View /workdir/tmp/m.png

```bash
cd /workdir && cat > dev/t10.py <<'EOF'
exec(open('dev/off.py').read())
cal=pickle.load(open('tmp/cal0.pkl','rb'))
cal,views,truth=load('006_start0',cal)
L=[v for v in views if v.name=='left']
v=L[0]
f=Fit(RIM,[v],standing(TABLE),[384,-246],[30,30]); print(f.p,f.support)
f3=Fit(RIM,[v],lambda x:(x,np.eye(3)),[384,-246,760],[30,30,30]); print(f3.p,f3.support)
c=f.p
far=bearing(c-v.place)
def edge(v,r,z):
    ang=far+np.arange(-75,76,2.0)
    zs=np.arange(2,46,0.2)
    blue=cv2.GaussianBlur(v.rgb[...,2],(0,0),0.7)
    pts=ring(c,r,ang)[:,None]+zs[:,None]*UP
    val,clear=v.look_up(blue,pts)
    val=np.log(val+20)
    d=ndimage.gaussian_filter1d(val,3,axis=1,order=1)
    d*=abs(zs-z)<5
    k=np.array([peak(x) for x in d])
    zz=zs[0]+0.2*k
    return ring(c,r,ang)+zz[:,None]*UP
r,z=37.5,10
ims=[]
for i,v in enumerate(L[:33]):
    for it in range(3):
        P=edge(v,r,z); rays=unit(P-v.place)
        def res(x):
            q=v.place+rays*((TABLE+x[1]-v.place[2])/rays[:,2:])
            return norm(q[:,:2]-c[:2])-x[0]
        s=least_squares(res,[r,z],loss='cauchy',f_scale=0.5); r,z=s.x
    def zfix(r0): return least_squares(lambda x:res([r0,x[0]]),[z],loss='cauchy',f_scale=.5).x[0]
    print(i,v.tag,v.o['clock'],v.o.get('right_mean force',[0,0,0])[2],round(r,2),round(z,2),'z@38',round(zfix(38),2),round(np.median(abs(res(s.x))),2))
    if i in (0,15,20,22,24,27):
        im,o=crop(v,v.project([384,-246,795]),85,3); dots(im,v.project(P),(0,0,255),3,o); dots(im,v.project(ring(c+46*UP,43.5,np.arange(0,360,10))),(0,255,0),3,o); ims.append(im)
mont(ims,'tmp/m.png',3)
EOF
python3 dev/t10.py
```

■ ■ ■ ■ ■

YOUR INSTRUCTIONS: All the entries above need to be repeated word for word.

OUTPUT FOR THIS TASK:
View /workdir/tmp/m.png

```bash
cd /workdir && cat > dev/t10.py <<'EOF'
exec(open('dev/off.py').read())
cal=pickle.load(open('tmp/cal0.pkl','rb'))
cal,views,truth=load('006_start0',cal)
L=[v for v in views if v.name=='left']
v=L[0]
f=Fit(RIM,[v],standing(TABLE),[384,-246],[30,30]); print(f.p,f.support)
f3=Fit(RIM,[v],lambda x:(x,np.eye(3)),[384,-246,760],[30,30,30]); print(f3.p,f3.support)
c=f.p
far=bearing(c-v.place)
def edge(v,r,z):
    ang=far+np.arange(-75,76,2.0)
    zs=np.arange(2,46,0.2)
    blue=cv2.GaussianBlur(v.rgb[...,2],(0,0),0.7)
    pts=ring(c,r,ang)[:,None]+zs[:,None]*UP
    val,clear=v.look_up(blue,pts)
    val=np.log(val+20)
    d=ndimage.gaussian_filter1d(val,3,axis=1,order=1)
    d*=abs(zs-z)<5
    k=np.array([peak(x) for x in d])
    zz=zs[0]+0.2*k
    return ring(c,r,ang)+zz[:,None]*UP
r,z=37.5,10
ims=[]
for i,v in enumerate(L[:33]):
    for it in range(3):
        P=edge(v,r,z); rays=unit(P-v.place)
        def res(x):
            q=v.place+rays*((TABLE+x[1]-v.place[2])/rays[:,2:])
            return norm(q[:,:2]-c[:2])-x[0]
        s=least_squares(res,[r,z],loss='cauchy',f_scale=0.5); r,z=s.x
    def zfix(r0): return least_squares(lambda x:res([r0,x[0]]),[z],loss='cauchy',f_scale=.5).x[0]
    print(i,v.tag,v.o['clock'],v.o.get('right_mean force',[0,0,0])[2],round(r,2),round(z,2),'z@38',round(zfix(38),2),round(np.median(abs(res(s.x))),2))
    if i in (0,15,20,22,24,27):
        im,o=crop(v,v.project([384,-246,795]),85,3); dots(im,v.project(P),(0,0,255),3,o); dots(im,v.project(ring(c+46*UP,43.5,np.arange(0,360,10))),(0,255,0),3,o); ims.append(im)
mont(ims,'tmp/m.png',3)
EOF
python3 dev/t10.py
```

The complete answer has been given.